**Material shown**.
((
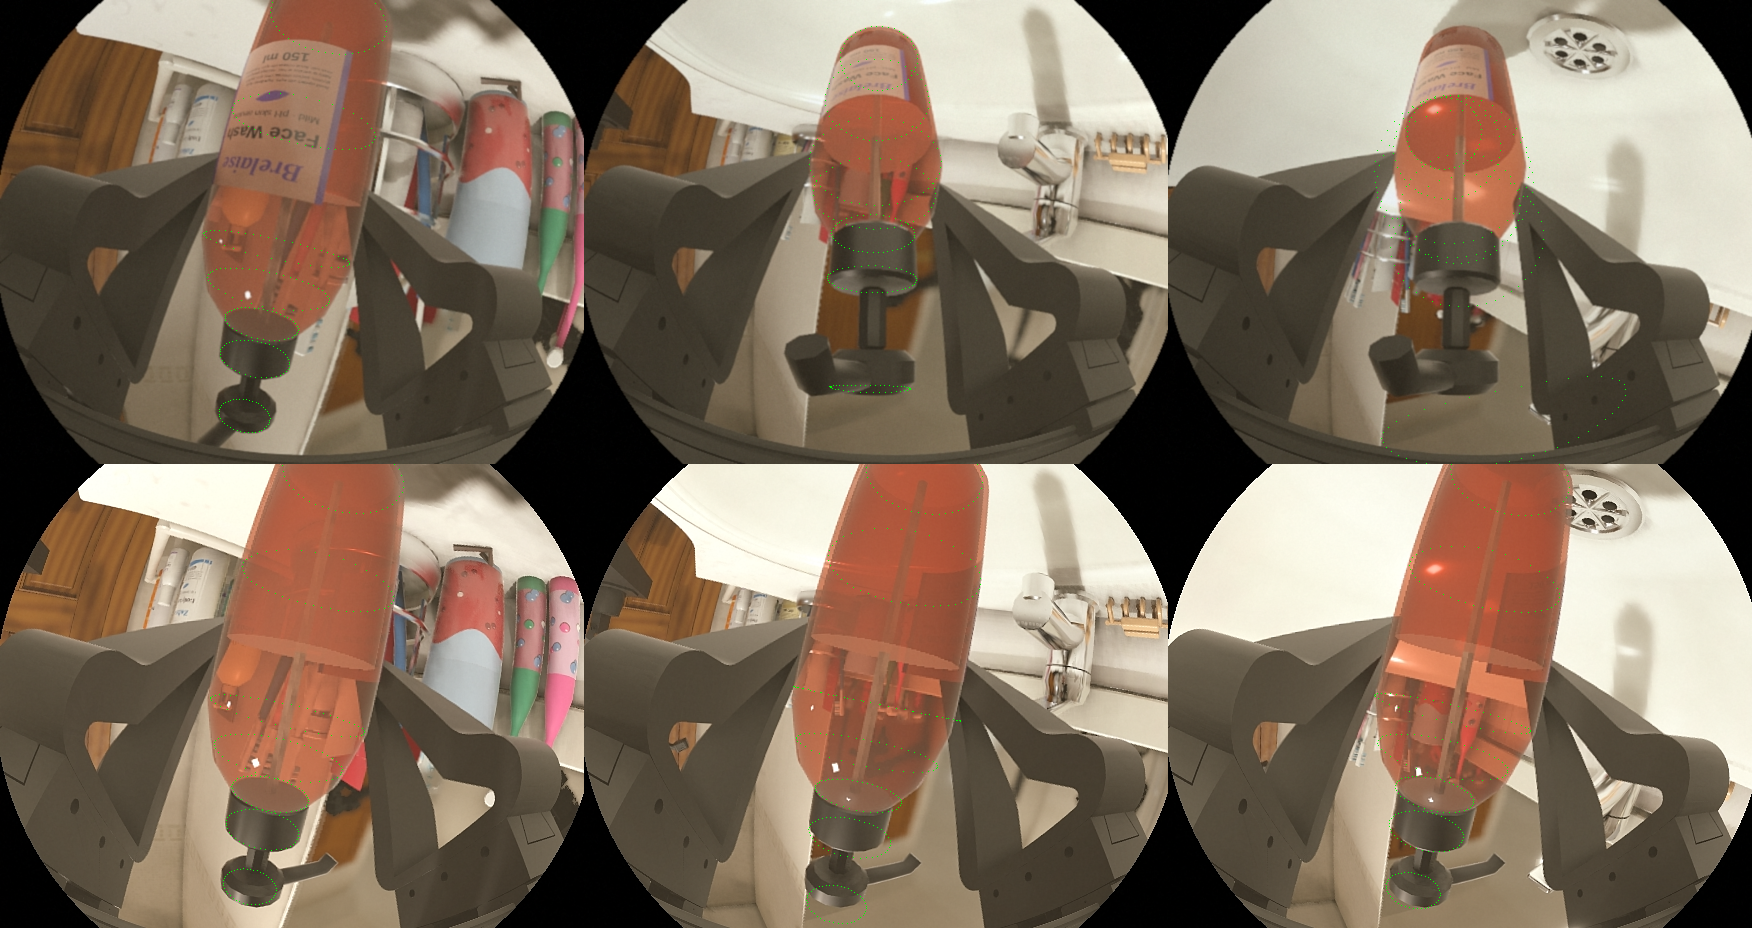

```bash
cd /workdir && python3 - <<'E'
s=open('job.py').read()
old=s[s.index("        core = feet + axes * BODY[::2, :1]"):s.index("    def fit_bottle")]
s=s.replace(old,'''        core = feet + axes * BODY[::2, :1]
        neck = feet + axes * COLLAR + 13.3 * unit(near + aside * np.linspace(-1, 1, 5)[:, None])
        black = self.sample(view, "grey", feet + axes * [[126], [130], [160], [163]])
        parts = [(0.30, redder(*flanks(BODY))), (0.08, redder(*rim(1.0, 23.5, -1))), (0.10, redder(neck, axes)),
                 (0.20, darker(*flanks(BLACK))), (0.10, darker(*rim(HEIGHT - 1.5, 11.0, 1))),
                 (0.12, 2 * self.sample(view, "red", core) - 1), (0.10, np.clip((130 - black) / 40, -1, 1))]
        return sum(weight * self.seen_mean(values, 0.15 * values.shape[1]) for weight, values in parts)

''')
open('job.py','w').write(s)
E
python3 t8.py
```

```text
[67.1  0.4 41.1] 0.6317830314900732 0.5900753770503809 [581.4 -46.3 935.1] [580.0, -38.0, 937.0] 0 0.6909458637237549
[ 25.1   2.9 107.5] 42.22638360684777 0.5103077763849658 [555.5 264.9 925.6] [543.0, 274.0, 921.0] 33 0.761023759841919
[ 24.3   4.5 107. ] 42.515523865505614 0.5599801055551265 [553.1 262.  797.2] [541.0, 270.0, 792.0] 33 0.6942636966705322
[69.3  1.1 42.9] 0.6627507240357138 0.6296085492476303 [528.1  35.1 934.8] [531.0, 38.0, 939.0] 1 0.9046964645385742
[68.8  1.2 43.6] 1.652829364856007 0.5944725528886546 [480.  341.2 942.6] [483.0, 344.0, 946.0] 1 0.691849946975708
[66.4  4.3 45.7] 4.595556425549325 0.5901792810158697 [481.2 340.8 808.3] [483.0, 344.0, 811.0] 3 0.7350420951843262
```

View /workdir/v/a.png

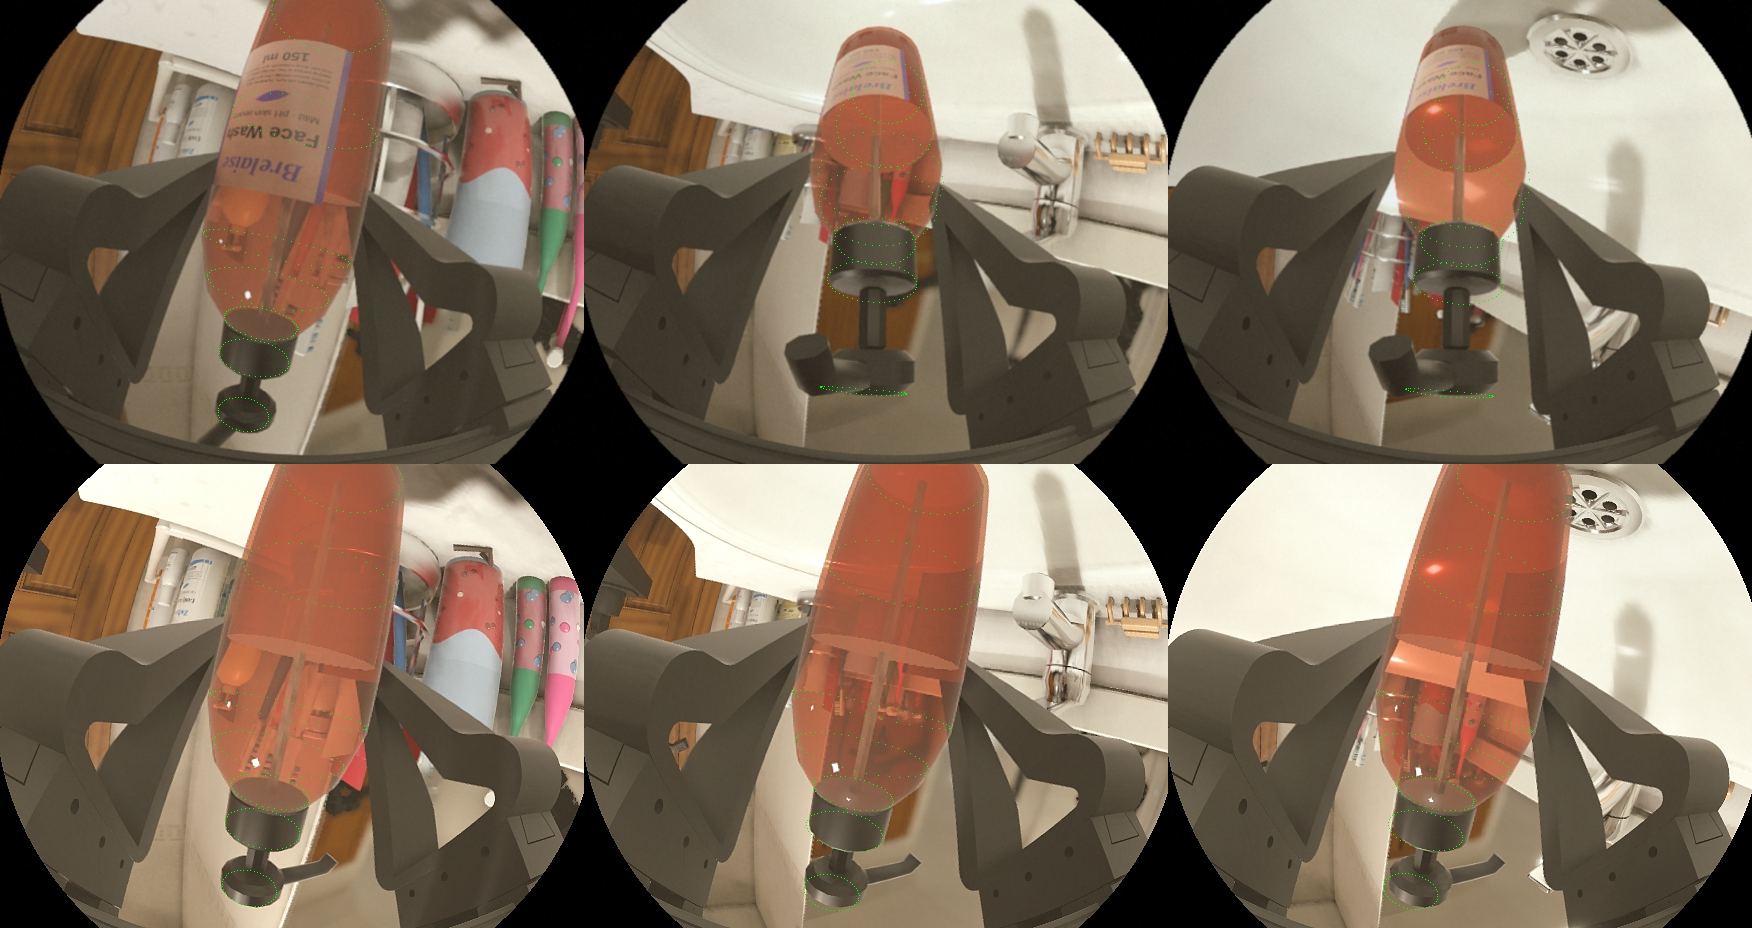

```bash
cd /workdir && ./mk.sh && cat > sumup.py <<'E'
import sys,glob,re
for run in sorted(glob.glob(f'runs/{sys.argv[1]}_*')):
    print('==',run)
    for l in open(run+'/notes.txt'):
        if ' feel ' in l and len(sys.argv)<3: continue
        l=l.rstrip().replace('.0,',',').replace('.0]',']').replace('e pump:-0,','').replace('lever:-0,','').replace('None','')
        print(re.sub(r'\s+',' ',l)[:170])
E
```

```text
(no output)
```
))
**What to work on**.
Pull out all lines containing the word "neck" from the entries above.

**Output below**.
        neck = feet + axes * COLLAR + 13.3 * unit(near + aside * np.linspace(-1, 1, 5)[:, None])
        parts = [(0.30, redder(*flanks(BODY))), (0.08, redder(*rim(1.0, 23.5, -1))), (0.10, redder(neck, axes)),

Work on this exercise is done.